Древнегреческий язык воплощен в своих творениях, которые могут говорить о самых сложных и важных в жизни вещах: о любовных мучениях, о судьбе, от которой не уйдешь, как ни старайся, о коварстве и посмертной участи каждого из нас и еще о многом другом, о чем все труднее говорить. Греческий умеет выражать очень тонкие смыслы, запечатанные и в архитектонике целого произведения, и в отдельной фразе, и в метафоре или даже в одном, на первый взгляд совсем простом, слове, причем необязательно возвышенные смыслы – это может быть обсценная, но очень острая шутка.

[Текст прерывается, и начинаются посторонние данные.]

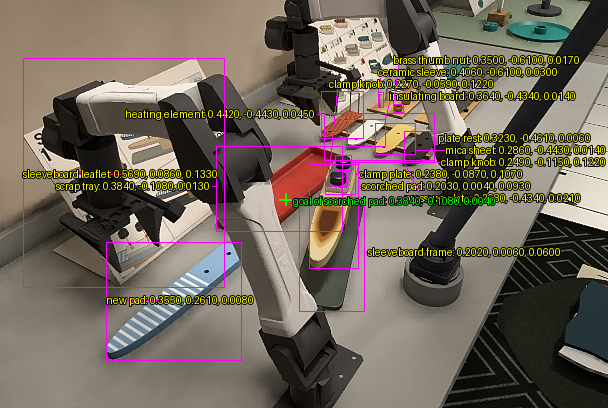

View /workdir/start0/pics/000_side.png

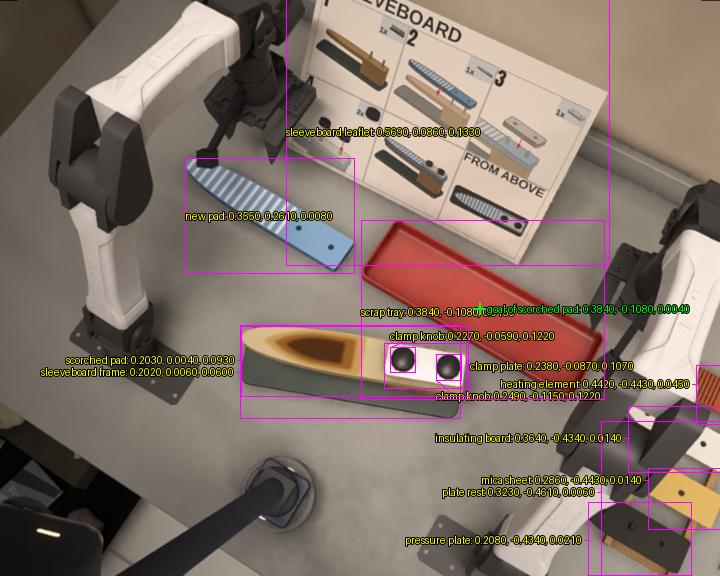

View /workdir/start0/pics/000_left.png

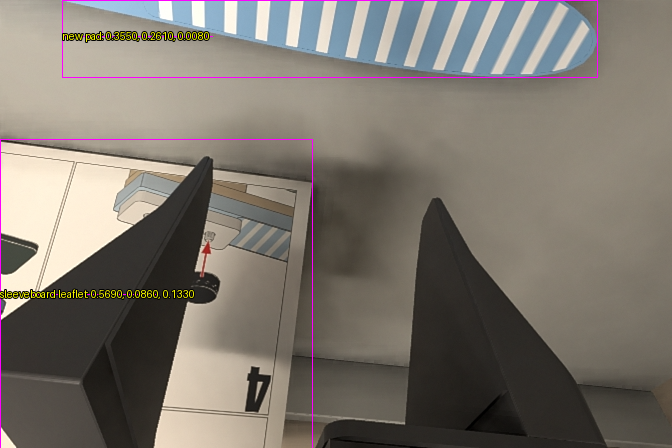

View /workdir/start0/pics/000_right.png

Раскрывать эти смыслы – увлекательное и головоломное занятие, но главное – поделиться своими находками с другими: с узким кругом – в научной статье или докладе, с широким кругом – в переводе или публичной лекции. Хочется, чтобы все увидели и услышали красоту греческой поэзии или греческой философской мысли и насладились ею. А кроме того, язык этот не умер – его жизнь продолжается в языке нынешней Греции, в ее словах и названиях.

Unsplash / Michal Matlon

Лев Луховицкий

Мне повезло изучать «древнегреческий» и «новогреческий» одновременно и при этом очень интенсивно. Обычно так не делают. Классики приступают к изучению «новогреческого» только тогда, когда полностью освоятся в «древнегреческой» грамматике, потому что одновременное изучение двух очень похожих между собой систем может свести с ума и создать ложное ощущение, что никаких правил не существует.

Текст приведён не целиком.